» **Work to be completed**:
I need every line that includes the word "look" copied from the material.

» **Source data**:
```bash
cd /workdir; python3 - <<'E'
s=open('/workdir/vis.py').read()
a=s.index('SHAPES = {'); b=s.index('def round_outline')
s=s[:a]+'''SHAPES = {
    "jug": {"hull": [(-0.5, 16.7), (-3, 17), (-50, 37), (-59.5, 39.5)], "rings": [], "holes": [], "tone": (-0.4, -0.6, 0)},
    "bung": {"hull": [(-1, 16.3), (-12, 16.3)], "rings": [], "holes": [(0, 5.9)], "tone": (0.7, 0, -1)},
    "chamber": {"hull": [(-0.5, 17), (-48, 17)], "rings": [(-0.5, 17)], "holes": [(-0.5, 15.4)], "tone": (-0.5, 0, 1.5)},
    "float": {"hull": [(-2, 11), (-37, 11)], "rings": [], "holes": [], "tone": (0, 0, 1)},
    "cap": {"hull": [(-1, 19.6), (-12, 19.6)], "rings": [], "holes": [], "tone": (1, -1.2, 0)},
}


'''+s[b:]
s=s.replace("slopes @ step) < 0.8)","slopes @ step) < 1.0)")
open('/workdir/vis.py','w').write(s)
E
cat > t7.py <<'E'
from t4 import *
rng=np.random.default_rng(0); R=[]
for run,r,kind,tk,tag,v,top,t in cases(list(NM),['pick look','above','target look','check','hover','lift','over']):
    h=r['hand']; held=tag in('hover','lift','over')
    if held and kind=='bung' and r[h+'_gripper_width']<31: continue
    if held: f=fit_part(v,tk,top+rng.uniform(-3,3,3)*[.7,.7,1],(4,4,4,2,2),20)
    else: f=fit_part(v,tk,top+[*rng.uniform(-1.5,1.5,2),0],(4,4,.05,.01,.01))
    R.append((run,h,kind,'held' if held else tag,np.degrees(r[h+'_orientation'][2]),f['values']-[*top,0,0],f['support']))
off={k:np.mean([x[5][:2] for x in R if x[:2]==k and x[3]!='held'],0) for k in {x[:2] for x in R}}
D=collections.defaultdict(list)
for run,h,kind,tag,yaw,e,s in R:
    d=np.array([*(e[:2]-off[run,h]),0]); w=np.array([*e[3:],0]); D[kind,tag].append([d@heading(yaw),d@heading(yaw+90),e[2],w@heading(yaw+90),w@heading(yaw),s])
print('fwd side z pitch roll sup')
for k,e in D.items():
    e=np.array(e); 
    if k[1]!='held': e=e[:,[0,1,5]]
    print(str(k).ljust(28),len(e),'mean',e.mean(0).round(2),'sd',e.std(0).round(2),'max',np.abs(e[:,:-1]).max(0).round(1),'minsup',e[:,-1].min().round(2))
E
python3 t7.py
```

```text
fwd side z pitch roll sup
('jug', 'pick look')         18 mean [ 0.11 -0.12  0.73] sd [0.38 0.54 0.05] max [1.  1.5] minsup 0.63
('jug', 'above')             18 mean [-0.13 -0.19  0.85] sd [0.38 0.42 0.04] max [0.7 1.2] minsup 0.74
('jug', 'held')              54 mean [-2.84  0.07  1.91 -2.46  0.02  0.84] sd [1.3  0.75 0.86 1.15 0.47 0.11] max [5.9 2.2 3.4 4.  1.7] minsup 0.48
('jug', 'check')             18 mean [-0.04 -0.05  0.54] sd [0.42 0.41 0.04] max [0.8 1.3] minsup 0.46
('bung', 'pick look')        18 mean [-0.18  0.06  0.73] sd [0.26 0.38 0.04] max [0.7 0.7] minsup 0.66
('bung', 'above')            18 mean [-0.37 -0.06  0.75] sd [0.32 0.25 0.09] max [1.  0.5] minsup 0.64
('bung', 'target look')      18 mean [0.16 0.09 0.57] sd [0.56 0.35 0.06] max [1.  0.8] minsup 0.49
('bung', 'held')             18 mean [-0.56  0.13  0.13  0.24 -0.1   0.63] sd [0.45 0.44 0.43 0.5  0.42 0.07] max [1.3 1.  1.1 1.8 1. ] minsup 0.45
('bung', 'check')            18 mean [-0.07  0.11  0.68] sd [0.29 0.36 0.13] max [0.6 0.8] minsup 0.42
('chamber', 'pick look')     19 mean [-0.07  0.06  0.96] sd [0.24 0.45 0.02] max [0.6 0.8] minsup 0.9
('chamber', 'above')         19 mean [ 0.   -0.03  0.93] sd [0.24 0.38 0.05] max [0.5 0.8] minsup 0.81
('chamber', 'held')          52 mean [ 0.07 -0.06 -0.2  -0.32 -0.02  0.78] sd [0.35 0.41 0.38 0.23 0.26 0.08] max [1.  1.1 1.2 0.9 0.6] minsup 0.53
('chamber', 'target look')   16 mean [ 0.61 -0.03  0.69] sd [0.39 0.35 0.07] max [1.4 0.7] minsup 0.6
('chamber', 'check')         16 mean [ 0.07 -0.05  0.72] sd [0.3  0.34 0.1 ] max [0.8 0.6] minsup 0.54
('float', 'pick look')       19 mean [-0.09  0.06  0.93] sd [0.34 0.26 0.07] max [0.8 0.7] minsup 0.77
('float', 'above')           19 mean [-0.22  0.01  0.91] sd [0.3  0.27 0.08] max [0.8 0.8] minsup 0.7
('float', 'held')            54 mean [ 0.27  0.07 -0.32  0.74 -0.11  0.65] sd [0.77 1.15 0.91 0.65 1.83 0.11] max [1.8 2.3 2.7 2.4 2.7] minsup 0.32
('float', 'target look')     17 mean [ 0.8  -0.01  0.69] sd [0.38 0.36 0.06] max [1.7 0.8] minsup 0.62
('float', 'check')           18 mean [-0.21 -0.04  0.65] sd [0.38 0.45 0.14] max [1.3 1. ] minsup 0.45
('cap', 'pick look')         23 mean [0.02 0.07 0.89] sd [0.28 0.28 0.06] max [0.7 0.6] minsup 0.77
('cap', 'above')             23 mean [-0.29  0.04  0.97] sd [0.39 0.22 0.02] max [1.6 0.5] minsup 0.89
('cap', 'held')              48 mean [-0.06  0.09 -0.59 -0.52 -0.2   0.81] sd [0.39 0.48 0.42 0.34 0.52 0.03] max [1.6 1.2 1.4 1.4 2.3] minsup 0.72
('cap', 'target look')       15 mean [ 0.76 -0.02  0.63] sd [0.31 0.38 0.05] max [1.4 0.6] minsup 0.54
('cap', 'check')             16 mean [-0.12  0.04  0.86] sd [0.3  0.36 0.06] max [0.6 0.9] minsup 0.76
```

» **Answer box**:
for run,r,kind,tk,tag,v,top,t in cases(list(NM),['pick look','above','target look','check','hover','lift','over']):
('jug', 'pick look')         18 mean [ 0.11 -0.12  0.73] sd [0.38 0.54 0.05] max [1.  1.5] minsup 0.63
('bung', 'pick look')        18 mean [-0.18  0.06  0.73] sd [0.26 0.38 0.04] max [0.7 0.7] minsup 0.66
('bung', 'target look')      18 mean [0.16 0.09 0.57] sd [0.56 0.35 0.06] max [1.  0.8] minsup 0.49
('chamber', 'pick look')     19 mean [-0.07  0.06  0.96] sd [0.24 0.45 0.02] max [0.6 0.8] minsup 0.9
('chamber', 'target look')   16 mean [ 0.61 -0.03  0.69] sd [0.39 0.35 0.07] max [1.4 0.7] minsup 0.6
('float', 'pick look')       19 mean [-0.09  0.06  0.93] sd [0.34 0.26 0.07] max [0.8 0.7] minsup 0.77
('float', 'target look')     17 mean [ 0.8  -0.01  0.69] sd [0.38 0.36 0.06] max [1.7 0.8] minsup 0.62
('cap', 'pick look')         23 mean [0.02 0.07 0.89] sd [0.28 0.28 0.06] max [0.7 0.6] minsup 0.77
('cap', 'target look')       15 mean [ 0.76 -0.02  0.63] sd [0.31 0.38 0.05] max [1.4 0.6] minsup 0.54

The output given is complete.